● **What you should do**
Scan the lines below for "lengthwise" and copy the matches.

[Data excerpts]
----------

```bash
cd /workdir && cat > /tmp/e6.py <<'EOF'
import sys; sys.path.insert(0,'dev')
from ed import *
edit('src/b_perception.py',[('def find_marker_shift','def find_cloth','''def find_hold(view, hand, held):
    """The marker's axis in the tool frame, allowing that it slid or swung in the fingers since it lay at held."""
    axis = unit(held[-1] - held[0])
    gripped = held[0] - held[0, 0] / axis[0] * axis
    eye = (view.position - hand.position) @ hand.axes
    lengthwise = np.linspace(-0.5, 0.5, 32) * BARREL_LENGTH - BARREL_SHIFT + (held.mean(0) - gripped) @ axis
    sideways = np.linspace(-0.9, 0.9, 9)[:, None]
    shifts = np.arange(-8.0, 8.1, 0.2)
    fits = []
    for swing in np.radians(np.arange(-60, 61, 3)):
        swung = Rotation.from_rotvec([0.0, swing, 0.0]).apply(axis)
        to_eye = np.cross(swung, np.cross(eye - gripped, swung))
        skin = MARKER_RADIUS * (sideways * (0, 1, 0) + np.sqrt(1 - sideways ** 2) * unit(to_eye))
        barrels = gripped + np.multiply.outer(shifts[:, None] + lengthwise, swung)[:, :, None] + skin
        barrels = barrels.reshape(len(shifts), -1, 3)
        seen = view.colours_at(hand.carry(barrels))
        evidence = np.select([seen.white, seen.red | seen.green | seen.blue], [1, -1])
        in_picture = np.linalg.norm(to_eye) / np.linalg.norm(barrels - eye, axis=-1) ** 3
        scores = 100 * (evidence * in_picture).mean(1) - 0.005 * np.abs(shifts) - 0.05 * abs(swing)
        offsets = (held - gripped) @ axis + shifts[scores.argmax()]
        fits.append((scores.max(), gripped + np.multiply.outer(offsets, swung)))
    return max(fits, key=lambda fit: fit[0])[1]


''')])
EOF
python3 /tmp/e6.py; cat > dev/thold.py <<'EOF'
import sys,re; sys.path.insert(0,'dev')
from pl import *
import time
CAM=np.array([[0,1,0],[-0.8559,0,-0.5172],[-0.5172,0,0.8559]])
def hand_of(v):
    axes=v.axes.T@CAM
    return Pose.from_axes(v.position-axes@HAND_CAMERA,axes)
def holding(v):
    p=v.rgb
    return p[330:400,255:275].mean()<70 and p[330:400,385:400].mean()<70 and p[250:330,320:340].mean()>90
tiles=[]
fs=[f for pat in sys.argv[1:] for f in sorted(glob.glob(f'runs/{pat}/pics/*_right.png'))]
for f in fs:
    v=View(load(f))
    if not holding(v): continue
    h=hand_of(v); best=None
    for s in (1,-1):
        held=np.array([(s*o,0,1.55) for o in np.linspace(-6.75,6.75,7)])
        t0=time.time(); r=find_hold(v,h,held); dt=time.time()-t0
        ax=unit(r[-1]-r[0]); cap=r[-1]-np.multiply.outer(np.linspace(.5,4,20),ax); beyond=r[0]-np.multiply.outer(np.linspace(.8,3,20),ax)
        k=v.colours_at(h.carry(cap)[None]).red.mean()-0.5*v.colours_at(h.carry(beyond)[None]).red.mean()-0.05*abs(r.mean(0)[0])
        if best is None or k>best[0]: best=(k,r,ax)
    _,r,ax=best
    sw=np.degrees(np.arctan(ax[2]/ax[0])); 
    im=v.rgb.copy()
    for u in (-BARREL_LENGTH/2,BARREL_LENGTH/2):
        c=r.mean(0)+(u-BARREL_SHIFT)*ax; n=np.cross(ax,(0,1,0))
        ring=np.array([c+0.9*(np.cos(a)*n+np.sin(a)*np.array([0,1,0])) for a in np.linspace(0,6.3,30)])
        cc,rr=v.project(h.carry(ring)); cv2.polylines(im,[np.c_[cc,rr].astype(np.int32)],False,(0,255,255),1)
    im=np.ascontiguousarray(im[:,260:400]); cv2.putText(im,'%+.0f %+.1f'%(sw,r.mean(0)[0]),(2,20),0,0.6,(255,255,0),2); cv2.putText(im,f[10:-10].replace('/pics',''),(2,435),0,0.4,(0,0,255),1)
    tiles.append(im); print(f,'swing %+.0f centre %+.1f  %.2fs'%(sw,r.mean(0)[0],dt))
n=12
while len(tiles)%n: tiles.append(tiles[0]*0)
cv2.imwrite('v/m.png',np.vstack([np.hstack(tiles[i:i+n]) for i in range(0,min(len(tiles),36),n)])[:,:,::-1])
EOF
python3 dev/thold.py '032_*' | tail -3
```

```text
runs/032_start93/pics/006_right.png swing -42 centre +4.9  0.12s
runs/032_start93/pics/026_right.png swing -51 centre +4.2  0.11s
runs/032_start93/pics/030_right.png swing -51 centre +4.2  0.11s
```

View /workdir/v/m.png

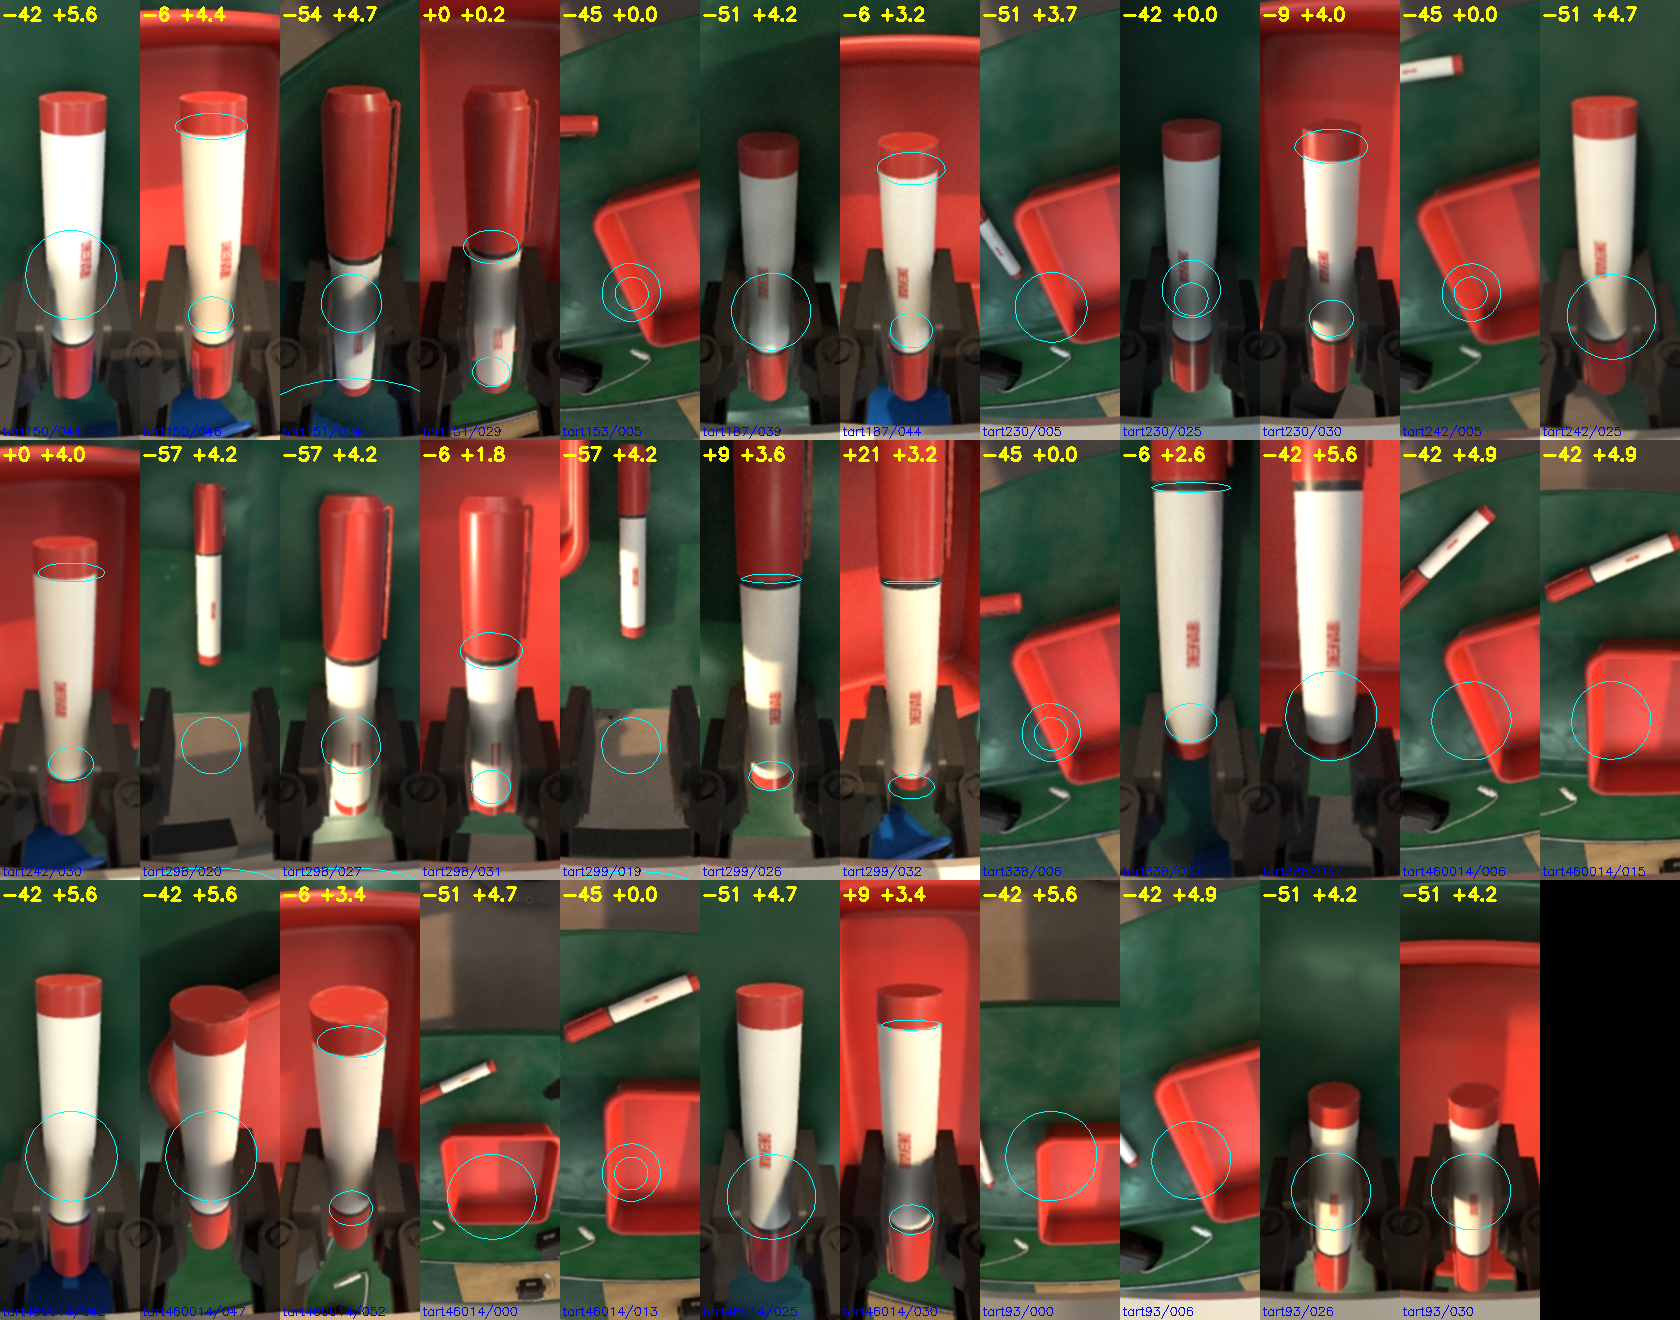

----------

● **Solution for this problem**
    lengthwise = np.linspace(-0.5, 0.5, 32) * BARREL_LENGTH - BARREL_SHIFT + (held.mean(0) - gripped) @ axis
        barrels = gripped + np.multiply.outer(shifts[:, None] + lengthwise, swung)[:, :, None] + skin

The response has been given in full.